10 May

Dear Friends,

Someone once said that, “if you go against the grain of the universe, you get splinters.”

In many ways, it can seem as though this is the message of the First Letter of Peter: keep your head down, do what you know to be good, and be a quiet, law-abiding citizen, even in the face of dehumanisation. Don’t go against the grain of society! Slaves, don’t question your masters, and women, don’t question your husbands. This becomes especially problematic in this week’s reading from the third chapter of the letter. Peter boldly proclaims: “wives, be subject to your husbands.” Continuing to read does little to ease how jarring these passages sound to our modern ears. But shouldn’t we sometimes be bold enough to read these passages against the grain of their usual interpretation, and perhaps even against their intended meaning? 
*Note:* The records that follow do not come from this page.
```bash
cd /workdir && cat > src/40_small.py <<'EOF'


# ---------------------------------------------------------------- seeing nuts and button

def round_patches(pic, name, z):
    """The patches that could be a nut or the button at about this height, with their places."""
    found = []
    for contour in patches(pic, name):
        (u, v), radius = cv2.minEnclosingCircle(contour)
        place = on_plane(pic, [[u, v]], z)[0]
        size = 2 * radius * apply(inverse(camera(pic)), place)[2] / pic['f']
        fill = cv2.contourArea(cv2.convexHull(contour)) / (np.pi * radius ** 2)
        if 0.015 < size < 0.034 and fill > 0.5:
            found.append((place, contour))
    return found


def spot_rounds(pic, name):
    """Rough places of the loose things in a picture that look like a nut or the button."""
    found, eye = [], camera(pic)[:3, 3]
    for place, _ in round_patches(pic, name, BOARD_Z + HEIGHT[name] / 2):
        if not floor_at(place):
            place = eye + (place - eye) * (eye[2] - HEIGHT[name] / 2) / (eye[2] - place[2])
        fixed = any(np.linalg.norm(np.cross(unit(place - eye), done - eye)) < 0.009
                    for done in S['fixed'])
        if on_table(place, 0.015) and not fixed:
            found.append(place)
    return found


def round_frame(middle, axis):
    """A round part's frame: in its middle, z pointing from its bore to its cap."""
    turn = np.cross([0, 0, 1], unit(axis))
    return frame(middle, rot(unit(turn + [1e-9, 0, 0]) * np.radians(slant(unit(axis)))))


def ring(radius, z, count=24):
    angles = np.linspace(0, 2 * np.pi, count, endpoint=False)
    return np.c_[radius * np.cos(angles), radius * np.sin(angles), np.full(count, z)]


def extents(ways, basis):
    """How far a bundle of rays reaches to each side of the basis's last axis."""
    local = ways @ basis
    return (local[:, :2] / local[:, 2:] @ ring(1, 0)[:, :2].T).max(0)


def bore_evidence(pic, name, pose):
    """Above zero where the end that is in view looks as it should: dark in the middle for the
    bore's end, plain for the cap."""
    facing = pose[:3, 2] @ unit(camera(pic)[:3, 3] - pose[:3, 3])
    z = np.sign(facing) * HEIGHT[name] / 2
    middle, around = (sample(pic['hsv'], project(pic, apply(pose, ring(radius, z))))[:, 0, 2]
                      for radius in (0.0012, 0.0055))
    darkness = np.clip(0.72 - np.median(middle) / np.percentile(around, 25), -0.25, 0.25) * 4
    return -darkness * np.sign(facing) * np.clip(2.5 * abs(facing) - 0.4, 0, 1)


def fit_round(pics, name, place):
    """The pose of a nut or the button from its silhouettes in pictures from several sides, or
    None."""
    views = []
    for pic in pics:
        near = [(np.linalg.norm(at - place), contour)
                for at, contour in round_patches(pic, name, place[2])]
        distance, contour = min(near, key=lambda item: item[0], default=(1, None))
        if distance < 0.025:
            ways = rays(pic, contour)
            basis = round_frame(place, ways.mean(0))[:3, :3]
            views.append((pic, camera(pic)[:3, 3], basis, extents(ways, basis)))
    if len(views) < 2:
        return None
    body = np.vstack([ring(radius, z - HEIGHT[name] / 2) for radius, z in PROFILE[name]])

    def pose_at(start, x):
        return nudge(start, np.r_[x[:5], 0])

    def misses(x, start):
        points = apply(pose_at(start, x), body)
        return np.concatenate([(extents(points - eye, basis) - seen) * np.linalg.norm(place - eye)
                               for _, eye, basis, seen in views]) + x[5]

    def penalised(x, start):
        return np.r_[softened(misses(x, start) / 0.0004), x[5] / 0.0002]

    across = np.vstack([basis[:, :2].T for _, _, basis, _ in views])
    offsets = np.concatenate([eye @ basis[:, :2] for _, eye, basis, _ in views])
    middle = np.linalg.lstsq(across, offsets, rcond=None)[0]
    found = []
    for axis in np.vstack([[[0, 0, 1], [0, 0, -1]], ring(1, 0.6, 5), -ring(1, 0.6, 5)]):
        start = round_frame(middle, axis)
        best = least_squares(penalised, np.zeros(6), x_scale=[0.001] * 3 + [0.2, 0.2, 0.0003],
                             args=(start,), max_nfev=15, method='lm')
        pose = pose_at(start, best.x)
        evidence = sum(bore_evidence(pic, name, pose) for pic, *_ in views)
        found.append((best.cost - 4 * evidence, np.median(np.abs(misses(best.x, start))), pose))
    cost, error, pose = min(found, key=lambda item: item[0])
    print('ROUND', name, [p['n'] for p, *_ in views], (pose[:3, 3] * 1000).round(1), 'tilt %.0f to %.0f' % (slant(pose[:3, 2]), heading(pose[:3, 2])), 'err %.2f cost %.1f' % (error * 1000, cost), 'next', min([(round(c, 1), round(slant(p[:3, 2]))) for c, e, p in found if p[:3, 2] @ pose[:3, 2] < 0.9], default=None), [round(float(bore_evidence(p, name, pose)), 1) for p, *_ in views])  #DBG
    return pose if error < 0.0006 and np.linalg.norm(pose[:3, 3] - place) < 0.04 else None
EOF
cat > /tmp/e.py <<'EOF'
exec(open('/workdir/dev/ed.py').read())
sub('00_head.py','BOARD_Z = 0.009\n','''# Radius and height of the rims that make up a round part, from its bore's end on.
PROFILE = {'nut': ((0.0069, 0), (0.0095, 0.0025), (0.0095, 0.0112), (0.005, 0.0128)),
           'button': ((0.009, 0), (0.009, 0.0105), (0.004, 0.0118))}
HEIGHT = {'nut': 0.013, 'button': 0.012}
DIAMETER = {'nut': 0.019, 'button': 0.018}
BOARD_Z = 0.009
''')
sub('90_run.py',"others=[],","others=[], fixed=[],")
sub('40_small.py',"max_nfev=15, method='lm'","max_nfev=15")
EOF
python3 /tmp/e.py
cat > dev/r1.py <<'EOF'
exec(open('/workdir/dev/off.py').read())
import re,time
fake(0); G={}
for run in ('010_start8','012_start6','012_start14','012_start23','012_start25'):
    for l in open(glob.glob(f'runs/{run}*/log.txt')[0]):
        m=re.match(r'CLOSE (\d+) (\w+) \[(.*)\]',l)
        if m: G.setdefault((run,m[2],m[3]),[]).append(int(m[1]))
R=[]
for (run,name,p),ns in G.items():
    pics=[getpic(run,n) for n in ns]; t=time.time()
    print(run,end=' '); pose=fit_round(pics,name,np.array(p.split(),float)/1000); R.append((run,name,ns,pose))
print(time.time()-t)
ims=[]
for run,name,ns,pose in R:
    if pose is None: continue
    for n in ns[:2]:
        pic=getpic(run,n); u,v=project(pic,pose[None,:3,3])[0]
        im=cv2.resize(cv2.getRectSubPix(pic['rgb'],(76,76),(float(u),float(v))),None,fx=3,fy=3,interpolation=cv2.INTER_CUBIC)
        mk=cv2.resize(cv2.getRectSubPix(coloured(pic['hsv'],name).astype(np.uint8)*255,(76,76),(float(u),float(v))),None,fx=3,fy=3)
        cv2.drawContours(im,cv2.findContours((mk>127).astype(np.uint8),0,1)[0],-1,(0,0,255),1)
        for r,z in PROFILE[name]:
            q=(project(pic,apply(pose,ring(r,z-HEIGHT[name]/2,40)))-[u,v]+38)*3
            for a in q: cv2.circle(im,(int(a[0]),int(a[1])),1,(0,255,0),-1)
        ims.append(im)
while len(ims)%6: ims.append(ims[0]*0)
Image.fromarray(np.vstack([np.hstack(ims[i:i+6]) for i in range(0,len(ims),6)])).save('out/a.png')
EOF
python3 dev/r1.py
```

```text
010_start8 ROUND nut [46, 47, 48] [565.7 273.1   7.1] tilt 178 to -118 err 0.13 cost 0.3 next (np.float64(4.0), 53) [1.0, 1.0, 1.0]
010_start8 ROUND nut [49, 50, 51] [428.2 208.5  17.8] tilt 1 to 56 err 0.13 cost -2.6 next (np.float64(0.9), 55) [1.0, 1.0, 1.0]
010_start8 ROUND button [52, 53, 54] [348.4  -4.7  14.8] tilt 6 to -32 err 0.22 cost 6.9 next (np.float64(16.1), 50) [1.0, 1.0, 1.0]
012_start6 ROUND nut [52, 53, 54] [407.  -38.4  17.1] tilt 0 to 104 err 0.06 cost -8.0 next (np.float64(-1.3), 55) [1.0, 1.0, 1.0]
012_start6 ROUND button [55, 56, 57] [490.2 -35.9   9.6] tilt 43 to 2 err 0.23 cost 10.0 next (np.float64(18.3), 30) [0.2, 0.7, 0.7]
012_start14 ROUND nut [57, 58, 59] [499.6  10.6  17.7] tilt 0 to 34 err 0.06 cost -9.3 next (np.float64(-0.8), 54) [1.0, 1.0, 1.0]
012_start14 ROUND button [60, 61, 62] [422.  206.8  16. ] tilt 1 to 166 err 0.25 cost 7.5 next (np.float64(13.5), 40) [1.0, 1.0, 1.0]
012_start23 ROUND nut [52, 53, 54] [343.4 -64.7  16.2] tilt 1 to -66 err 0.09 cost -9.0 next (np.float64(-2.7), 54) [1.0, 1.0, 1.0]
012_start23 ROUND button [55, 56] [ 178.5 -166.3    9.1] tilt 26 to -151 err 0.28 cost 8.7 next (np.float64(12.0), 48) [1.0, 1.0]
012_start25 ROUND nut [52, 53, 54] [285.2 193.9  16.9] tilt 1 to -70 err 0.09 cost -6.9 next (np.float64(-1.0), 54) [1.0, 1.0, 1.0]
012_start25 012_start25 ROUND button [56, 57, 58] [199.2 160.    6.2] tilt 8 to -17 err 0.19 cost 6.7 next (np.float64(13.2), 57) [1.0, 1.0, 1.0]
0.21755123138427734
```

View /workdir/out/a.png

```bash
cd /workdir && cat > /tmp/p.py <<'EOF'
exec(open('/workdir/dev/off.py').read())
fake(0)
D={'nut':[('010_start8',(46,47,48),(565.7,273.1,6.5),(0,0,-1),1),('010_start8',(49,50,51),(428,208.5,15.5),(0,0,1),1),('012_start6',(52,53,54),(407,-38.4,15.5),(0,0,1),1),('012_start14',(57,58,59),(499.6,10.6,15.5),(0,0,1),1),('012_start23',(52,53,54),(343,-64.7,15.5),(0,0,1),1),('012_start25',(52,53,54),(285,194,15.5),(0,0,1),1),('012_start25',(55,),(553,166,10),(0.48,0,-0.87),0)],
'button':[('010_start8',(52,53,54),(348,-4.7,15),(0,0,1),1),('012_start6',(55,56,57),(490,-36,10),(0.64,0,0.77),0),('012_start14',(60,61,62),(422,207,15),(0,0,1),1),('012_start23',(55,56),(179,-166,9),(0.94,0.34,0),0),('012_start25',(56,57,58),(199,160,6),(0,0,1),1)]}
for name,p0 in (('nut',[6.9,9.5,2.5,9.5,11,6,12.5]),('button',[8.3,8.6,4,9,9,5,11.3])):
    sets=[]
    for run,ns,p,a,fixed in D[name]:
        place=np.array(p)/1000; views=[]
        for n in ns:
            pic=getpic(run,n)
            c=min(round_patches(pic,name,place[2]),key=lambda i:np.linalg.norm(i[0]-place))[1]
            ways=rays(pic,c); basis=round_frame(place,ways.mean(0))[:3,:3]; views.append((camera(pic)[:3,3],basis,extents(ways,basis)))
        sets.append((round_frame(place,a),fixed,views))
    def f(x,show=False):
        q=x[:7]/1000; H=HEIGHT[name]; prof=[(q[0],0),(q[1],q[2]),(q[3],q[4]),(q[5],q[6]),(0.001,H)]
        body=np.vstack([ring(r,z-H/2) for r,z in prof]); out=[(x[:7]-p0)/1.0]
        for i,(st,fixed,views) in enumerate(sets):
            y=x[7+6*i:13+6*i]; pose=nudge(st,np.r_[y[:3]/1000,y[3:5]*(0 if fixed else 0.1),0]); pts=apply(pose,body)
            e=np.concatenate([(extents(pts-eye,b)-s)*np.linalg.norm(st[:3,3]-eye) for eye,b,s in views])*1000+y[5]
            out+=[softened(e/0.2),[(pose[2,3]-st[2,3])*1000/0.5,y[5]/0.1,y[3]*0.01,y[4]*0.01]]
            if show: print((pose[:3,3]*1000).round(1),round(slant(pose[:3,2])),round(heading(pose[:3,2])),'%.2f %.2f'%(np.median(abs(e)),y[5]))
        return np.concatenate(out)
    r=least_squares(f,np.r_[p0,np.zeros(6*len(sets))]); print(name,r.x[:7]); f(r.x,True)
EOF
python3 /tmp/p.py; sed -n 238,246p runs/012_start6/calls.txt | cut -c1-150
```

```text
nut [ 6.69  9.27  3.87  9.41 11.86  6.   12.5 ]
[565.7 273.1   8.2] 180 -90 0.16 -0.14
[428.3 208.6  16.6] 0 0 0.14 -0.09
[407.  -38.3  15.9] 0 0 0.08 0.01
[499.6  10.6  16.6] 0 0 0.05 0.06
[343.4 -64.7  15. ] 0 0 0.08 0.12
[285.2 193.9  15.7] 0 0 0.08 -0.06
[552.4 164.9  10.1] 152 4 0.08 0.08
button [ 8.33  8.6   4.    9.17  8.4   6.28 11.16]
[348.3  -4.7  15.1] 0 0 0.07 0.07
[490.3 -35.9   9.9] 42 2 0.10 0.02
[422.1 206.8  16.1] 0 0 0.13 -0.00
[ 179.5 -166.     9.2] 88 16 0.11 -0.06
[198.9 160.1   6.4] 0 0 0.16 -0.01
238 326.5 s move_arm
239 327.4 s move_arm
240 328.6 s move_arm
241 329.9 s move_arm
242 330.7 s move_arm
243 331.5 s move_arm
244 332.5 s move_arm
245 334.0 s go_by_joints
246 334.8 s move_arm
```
The feminist New Testament scholar Elisabeth Schüssler Fiorenza proposes such a way of reading chapter 3 of 1 Peter – what she calls “reading against the grain”. She does so not because it is a political fad or because she simply wants to reconstruct her own beliefs using the biblical text. Instead, she argues that we should at times read against the grain in order, on the one hand, to let the often inaudible voices in the Bible be heard (including the voice of the Spirit), and, on the other, to let the radical equality present in other parts of the New Testament shine through. In this way, we read against the grain exactly because the New Testament allows and invites us to do so. When reading against the grain, she argues, we discover a three-dimensional instead of a two-dimensional text. All of a sudden, we do not only listen for Peter’s words, but for God’s word – and, by extension, the voice of the voiceless. So, may I invite you to read against the grain with me this coming Sunday, as we explore these more difficult texts in the New Testament.